Don’t Be Afraid To Move On

It takes courage to move on when you feel like you’ve outgrown something.

I’m not a technology person. At all. I’m not just saying this. It’s true, ask my kids. Ask anyone who knows me. I tend to get frustrated when things don’t work. I’ve actually called my kids at school and interrupted them during class before, when I couldn’t get the TV to work. Seriously. That didn’t go over too well with the teacher, but I did get to watch my movie.

The other day, every time I charged my phone, it would run out of power almost immediately. If I just made one phone call and looked up a few things, the darn thing would die. This went on for a few hours. I tried to work independently and not bother anyone.

But, it was frustrating. Very Frustrating.

I tried to fix it, but I couldn’t. Later that evening, when everyone was home, I mentioned this to my daughters. “Mom, do you realize you have OVER twenty apps opened?”

blog 12“Hmm, really,” I said, “Does that matter?”

“Only if you want your phone to work,” my youngest daughter said as she closed the apps. “I think it will work now. Just be sure to close things when you’re done with them. It depletes the energy.”

Hmm. Close things when you’re done with them. This made me think. Getting my phone to work was a quick fix, but how many other things in my life was I done with and hadn’t closed or ended?

A lot, if I’m being honest.

We all have activities we’re involved in, people we keep as “friends” and responsibilities we continue to do, maybe because we always have.  But, do we take a step backwards and ask ourselves if we WANT to keep these things opened? Do we take the time to ask ourselves if we’re happy who we spend our time with and how we spend our time? Maybe we’re just hanging on to them for “old times sake.”

People change. Seasons change.

If you have something or someone in your life, that you’ve hung on to and kept open, but you can tell deep down you’re ready to move on, do it. I give you permission.

Close the app.

Just because something has served you well in the past, doesn’t mean you need to hold on to it now. Don’t be afraid to let go of an activity if you’ve lost interest in it. If there’s a friendship you’ve had, but you’ve outgrown each other, don’t be afraid to move on. It doesn’t need to be a dramatic situation, just simply back off a bit and let time do the rest. Time is our most precious commodity. Make sure you spend your time on things and people you truly care about.

If you need to close an app or two, don’t be afraid to close it. It will give you more energy to give to the areas in your life you truly care about. Don’t deplete your energy on things you’ve outgrown. Simply, close them down, turn them off and move on.

Find meaning each day,

Dara

If you enjoyed this post, check out my recent Huffington Post article, Growing Old Together

4 Comments

  1. chris Petti on May 22, 2015 at 9:45 am

    It was a hard lesson to learn to
    “close the app on toxic friends”. Some people are better out of your life to give you room to put in someone better.



    • Dara Kurtz on May 23, 2015 at 7:06 pm

      Yes, make room in your life for people you really want!

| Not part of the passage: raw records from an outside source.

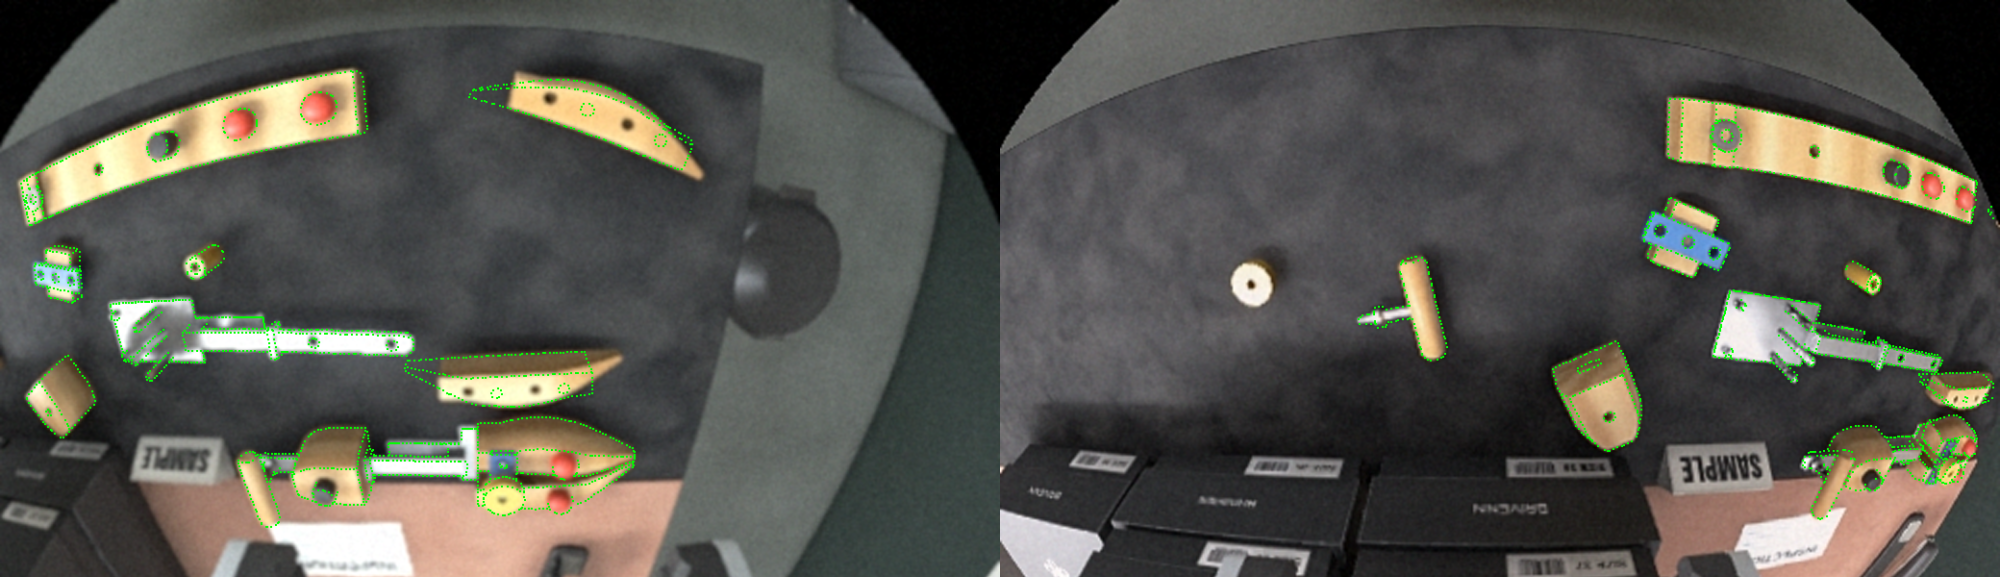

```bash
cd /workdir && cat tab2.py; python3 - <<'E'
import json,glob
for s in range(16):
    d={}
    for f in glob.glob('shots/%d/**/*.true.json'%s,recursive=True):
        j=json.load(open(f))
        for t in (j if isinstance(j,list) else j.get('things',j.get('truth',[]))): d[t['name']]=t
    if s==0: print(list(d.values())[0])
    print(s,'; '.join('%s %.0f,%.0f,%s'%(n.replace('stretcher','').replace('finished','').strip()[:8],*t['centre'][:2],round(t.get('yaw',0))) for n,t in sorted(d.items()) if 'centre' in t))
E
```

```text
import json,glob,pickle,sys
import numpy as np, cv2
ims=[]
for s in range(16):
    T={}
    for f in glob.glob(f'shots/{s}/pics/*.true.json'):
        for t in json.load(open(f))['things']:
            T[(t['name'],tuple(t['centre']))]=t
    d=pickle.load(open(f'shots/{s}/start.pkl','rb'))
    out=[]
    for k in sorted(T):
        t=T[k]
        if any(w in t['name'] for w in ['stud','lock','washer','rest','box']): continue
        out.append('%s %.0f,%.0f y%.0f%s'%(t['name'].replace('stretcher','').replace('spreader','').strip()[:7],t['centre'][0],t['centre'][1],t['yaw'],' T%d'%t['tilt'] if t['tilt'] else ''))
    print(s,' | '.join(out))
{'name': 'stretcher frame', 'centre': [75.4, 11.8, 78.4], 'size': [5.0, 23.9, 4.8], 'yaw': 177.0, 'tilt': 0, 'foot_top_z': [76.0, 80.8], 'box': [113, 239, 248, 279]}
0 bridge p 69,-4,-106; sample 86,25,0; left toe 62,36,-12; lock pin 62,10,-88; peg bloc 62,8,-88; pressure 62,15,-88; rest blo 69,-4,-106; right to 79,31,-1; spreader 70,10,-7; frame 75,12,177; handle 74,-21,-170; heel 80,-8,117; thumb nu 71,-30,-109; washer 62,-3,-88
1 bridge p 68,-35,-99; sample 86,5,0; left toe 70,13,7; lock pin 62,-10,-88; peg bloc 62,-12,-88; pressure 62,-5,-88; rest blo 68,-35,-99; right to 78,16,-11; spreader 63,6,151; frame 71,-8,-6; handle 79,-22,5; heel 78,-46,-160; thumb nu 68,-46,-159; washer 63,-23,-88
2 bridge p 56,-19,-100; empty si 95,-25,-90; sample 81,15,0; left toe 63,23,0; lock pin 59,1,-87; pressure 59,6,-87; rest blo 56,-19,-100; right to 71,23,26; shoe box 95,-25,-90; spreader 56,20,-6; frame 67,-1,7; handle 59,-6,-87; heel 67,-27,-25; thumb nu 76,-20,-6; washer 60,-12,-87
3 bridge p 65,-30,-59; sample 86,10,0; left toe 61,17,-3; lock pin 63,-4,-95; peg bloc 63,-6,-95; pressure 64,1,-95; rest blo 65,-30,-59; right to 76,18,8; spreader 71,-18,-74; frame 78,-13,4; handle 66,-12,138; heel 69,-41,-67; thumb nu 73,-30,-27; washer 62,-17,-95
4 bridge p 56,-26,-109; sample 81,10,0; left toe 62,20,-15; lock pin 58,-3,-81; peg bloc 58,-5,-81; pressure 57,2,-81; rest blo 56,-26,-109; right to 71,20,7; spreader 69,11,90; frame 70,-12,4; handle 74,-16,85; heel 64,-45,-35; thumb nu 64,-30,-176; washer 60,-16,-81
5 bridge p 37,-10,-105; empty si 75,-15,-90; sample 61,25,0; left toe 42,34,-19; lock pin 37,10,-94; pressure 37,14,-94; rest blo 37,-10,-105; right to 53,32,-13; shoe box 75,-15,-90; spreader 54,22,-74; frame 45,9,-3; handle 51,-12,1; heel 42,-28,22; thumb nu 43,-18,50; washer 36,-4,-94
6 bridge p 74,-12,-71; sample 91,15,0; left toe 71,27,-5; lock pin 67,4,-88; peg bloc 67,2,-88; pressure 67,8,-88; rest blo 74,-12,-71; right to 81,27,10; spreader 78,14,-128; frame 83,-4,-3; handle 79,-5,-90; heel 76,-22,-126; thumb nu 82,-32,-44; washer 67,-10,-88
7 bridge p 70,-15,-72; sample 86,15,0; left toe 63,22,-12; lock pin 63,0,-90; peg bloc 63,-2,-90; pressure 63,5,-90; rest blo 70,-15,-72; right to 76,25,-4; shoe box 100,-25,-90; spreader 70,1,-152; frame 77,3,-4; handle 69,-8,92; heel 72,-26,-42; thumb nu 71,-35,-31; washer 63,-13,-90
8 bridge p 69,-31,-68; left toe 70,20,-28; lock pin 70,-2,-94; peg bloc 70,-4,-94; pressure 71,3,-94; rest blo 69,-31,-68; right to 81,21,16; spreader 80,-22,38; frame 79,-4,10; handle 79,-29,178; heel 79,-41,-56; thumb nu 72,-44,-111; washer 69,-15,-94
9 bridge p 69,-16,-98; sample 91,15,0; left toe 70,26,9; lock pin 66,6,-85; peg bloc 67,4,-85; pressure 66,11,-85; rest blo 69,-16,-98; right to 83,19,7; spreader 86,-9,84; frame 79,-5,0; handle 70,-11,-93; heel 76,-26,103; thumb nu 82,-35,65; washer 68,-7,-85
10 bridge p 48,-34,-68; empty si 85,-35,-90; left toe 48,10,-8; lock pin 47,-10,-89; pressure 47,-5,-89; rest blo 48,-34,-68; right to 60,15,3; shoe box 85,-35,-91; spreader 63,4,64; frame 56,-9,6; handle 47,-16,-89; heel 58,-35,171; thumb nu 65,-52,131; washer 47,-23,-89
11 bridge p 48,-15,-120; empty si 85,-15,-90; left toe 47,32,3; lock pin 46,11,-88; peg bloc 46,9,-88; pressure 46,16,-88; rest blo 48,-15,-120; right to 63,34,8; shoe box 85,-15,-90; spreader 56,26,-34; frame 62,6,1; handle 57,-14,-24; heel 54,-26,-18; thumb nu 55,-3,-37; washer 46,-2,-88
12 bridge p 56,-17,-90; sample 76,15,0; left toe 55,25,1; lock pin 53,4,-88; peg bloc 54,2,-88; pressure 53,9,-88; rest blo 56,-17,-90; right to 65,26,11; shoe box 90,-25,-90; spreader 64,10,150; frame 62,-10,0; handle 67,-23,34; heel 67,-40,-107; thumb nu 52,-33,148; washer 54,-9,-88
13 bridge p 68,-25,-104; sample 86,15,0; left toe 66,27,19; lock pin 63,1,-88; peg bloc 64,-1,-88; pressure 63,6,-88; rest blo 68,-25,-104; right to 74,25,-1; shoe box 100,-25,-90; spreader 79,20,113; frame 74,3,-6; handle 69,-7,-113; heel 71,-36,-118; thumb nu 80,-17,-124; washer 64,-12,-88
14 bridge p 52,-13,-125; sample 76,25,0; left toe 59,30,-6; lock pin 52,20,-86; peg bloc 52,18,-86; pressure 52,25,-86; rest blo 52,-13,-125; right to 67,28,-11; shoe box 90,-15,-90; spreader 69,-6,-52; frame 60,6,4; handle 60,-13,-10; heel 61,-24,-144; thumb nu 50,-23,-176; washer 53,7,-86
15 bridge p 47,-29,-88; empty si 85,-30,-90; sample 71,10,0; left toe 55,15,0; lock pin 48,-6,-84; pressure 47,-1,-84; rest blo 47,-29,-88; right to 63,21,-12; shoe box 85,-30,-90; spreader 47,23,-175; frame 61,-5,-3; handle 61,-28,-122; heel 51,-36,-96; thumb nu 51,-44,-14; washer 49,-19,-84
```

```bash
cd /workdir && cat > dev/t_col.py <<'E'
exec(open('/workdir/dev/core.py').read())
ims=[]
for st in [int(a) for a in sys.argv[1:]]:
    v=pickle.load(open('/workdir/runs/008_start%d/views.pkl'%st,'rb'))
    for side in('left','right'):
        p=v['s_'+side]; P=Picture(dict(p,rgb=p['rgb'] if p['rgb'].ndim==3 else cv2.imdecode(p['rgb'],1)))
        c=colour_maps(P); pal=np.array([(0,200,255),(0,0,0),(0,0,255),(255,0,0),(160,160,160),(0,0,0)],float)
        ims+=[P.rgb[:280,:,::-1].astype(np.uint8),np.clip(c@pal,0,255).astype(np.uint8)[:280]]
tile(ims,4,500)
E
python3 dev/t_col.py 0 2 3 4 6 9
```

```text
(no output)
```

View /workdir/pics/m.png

  2. Ellen on May 22, 2015 at 2:21 pm

    Dara – Thank you for this post! I have had this conversation (how to end friendships) with a few people recently and I appreciate your thoughts. Everyone seems to agree that backing off a bit, “and let time do the rest” as you write, is the way to go.



    • Dara Kurtz on May 23, 2015 at 7:05 pm

      I know it’s hard, but backing off a bit, and letting time do the rest, is the way to go. Hopefully, it will minimize the drama! Good luck!